Interestingly, by empowering line management and contractors to make safety decisions, Poneman’s memo shows the Obama administration is embracing the same safety oversight philosophy adopted by DoE under the Bush administration–an approach that was sharply criticized by the GAO in an October 2008 study.
The GAO report, requested by three congressional Democrats, found that HSS failed to provide effective independent oversight of nuclear safety at DoE sites because it lacked on-site inspectors and in-house expertise needed to spot safety problems.
The GAO said HSS’s shortcomings were “largely attributable to DOE’s decision that some responsibilities and resources of HSS and prior oversight offices more appropriately reside in the program offices.
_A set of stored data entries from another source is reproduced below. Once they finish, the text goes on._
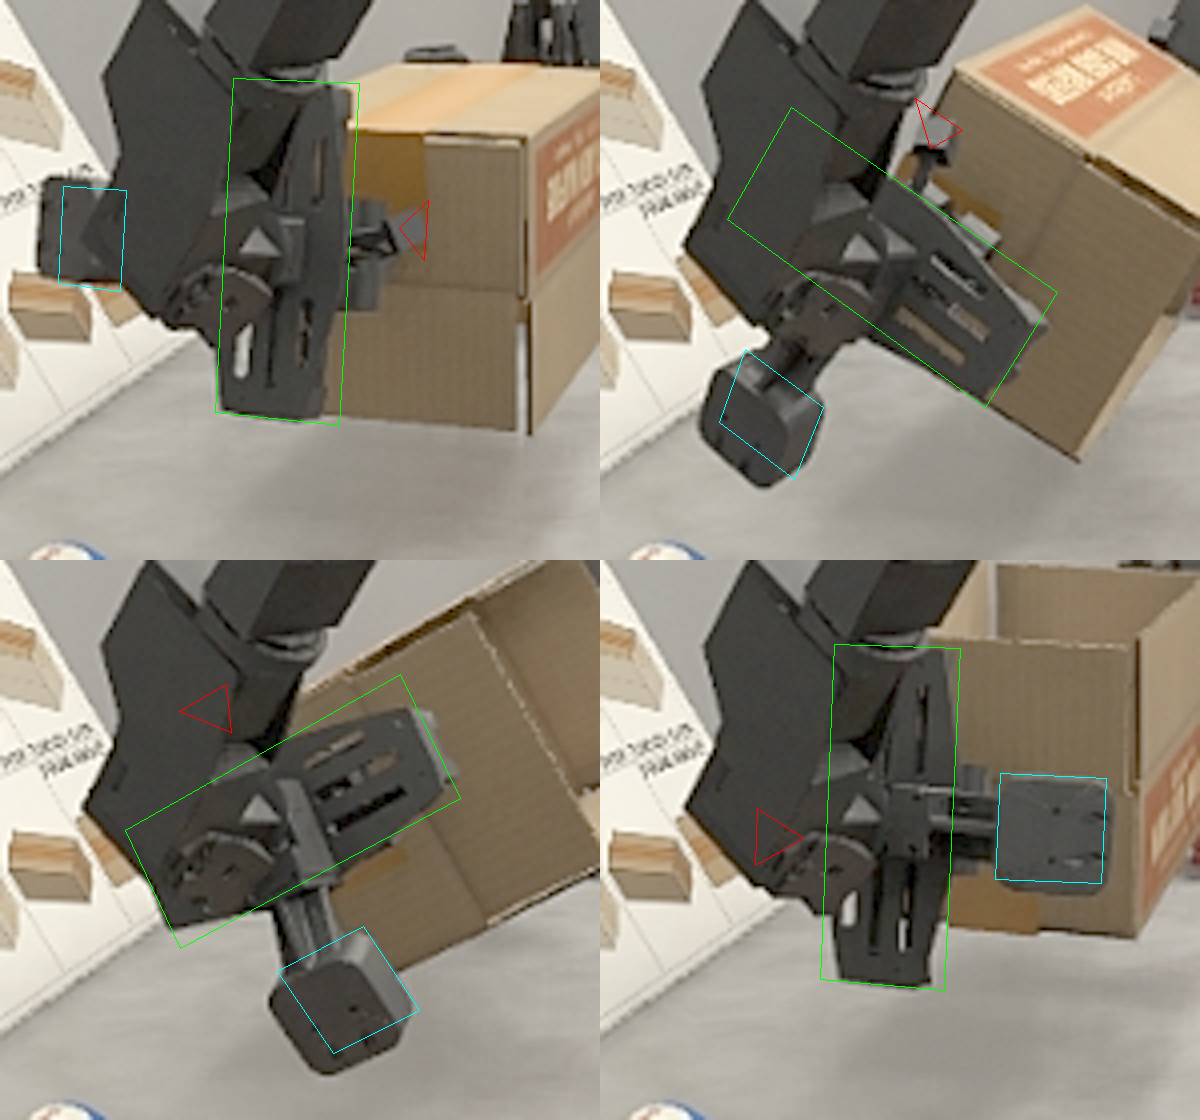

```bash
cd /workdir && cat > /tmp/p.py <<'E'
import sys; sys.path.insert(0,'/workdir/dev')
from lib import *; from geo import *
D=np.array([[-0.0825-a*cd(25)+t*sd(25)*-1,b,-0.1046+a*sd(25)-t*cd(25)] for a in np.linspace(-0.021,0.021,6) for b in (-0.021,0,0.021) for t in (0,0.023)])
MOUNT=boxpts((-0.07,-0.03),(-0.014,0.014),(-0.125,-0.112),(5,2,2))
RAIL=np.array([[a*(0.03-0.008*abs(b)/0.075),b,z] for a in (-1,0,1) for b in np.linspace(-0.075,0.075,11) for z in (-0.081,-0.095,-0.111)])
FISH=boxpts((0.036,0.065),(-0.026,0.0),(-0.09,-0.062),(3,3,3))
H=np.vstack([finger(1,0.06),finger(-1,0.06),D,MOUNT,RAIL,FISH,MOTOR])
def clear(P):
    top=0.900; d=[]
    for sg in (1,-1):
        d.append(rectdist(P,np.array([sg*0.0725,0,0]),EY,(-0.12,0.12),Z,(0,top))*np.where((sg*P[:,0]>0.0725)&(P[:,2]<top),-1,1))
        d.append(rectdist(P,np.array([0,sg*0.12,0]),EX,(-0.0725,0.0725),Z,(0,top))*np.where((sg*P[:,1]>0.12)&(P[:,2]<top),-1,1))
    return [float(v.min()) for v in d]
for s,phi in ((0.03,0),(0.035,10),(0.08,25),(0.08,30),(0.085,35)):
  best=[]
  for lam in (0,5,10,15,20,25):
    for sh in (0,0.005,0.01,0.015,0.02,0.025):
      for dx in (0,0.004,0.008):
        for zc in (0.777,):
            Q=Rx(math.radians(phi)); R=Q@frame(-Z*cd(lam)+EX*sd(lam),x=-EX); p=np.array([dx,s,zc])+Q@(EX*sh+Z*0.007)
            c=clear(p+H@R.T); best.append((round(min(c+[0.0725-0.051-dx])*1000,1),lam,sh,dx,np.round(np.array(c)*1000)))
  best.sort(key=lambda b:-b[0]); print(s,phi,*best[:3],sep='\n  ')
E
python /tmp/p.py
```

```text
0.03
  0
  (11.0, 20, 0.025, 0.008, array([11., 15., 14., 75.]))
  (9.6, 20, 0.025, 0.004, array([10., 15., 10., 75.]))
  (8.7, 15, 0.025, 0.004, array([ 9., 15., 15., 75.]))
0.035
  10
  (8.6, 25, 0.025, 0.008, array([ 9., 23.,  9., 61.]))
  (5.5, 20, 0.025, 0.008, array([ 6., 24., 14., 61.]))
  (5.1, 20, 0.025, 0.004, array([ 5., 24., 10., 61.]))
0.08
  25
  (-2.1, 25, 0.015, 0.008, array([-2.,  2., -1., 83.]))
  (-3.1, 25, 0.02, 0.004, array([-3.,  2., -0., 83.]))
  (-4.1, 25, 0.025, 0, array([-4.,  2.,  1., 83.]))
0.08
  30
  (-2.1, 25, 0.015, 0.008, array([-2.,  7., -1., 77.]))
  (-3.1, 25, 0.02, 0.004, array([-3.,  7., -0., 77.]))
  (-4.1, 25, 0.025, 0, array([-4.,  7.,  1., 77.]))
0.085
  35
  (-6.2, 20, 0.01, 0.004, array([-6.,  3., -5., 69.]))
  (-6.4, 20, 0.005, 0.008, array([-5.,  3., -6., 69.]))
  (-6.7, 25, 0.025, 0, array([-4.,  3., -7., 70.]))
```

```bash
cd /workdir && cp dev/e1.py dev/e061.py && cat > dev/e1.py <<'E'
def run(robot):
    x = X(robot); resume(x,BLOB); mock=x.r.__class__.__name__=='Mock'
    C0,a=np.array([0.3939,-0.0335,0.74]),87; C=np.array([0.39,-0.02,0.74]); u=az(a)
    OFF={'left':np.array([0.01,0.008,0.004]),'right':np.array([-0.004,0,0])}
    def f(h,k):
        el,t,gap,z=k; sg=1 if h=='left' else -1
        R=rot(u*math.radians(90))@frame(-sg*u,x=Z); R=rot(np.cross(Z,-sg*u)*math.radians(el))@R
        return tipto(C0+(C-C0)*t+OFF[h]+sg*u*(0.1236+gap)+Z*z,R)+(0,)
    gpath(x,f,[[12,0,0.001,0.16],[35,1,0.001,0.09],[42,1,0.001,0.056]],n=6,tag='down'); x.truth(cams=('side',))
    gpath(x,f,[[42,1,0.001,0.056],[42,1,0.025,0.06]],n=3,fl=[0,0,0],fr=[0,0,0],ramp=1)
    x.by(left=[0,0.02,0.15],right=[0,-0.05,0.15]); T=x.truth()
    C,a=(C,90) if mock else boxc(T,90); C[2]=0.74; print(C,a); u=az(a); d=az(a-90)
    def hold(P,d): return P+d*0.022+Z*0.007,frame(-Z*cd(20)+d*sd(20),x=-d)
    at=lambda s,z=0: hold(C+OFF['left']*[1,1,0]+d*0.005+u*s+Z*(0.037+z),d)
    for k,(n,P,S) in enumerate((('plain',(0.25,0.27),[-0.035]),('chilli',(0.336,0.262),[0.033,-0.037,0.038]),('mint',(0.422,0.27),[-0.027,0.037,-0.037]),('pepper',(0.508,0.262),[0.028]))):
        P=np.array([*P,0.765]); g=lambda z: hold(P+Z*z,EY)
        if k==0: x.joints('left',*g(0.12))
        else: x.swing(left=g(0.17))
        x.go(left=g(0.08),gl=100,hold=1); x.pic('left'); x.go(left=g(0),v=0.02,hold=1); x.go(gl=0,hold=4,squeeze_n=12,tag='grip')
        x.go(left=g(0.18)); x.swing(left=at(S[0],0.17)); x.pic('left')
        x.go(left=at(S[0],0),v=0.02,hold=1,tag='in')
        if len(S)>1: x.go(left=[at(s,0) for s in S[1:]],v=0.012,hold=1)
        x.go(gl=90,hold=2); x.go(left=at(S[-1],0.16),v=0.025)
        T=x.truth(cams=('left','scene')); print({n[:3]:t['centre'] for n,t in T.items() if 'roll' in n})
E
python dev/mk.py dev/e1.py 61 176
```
“…DOE views HSS’s role as secondary to the program offices in addressing recurring nuclear safety violations. Nearly all these shortcomings are in part caused by DOE’s desire to strengthen oversight by the program offices, with HSS providing assistance to them in accomplishing their responsibilities.”
GAO also said that as long as DoE self-regulates on nuclear safety, the department “needs HSS to be more involved in nuclear safety oversight because a key objective of independent oversight is to avoid the potential conflicts of interest that are inherent in program office oversight.”
DoE’s plan also clashes with long-standing safety philosophy in the nuclear industry, which calls for safety oversight to be conducted by officials separate and apart from line managers at nuclear plants.
And the same conflict of interest between operational goals and safety has haunted DooE’s past, with the department over the last decade acknowledging that it put nuclear weapons production ahead of the health of its nuclear weapons workers during the Cold War by knowingly failing to spend money or time on measures to protect workers from excessive radiation and toxic exposures.